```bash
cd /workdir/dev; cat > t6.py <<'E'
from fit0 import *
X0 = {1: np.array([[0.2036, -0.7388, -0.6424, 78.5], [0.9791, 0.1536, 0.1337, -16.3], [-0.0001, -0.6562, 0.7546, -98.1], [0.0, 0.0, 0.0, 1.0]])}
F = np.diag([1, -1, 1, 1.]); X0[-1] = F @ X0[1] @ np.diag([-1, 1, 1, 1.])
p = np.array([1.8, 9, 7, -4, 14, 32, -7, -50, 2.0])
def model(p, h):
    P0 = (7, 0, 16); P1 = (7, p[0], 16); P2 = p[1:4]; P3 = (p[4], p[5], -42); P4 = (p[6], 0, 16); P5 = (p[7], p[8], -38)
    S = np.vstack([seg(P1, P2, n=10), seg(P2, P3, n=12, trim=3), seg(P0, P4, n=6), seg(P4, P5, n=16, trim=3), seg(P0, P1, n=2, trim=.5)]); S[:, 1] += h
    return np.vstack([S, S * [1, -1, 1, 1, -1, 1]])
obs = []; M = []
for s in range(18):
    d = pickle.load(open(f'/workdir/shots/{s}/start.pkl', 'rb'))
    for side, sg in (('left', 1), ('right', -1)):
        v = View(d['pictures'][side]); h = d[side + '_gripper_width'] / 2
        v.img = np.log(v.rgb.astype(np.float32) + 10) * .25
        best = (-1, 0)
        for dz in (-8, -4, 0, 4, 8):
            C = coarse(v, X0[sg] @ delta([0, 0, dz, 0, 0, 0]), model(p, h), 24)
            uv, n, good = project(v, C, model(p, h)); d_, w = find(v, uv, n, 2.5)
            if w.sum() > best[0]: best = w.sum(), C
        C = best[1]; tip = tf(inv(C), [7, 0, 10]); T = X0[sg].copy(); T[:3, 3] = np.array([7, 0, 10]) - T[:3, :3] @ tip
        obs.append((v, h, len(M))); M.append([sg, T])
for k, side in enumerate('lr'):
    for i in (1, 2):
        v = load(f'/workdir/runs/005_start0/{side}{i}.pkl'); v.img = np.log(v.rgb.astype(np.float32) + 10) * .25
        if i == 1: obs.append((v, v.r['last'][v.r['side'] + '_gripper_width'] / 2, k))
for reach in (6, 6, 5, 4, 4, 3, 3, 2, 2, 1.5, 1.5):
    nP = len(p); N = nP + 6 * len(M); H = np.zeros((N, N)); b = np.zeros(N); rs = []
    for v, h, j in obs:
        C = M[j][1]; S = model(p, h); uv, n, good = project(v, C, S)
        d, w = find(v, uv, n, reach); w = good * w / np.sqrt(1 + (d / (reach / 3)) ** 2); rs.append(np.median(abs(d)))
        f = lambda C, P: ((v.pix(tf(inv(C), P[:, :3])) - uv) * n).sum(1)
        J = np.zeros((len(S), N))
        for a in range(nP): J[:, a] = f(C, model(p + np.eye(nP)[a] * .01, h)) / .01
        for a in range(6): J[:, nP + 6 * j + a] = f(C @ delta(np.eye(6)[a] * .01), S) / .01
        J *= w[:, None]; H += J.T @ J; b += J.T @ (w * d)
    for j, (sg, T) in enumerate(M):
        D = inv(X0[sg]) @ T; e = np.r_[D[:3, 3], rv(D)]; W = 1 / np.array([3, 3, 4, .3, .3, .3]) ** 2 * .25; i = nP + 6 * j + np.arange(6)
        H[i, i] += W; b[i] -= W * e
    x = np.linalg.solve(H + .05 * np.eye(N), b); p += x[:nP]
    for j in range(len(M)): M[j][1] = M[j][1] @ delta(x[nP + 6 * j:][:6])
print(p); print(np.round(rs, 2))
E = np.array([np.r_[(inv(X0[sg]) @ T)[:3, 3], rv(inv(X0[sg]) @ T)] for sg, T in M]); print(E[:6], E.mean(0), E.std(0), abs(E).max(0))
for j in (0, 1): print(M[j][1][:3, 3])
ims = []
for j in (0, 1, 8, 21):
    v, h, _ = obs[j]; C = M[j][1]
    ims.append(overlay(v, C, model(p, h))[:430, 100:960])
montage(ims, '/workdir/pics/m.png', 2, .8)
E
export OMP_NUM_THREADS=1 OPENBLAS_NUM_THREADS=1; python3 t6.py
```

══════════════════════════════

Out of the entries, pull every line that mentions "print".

print(p); print(np.round(rs, 2))
E = np.array([np.r_[(inv(X0[sg]) @ T)[:3, 3], rv(inv(X0[sg]) @ T)] for sg, T in M]); print(E[:6], E.mean(0), E.std(0), abs(E).max(0))
for j in (0, 1): print(M[j][1][:3, 3])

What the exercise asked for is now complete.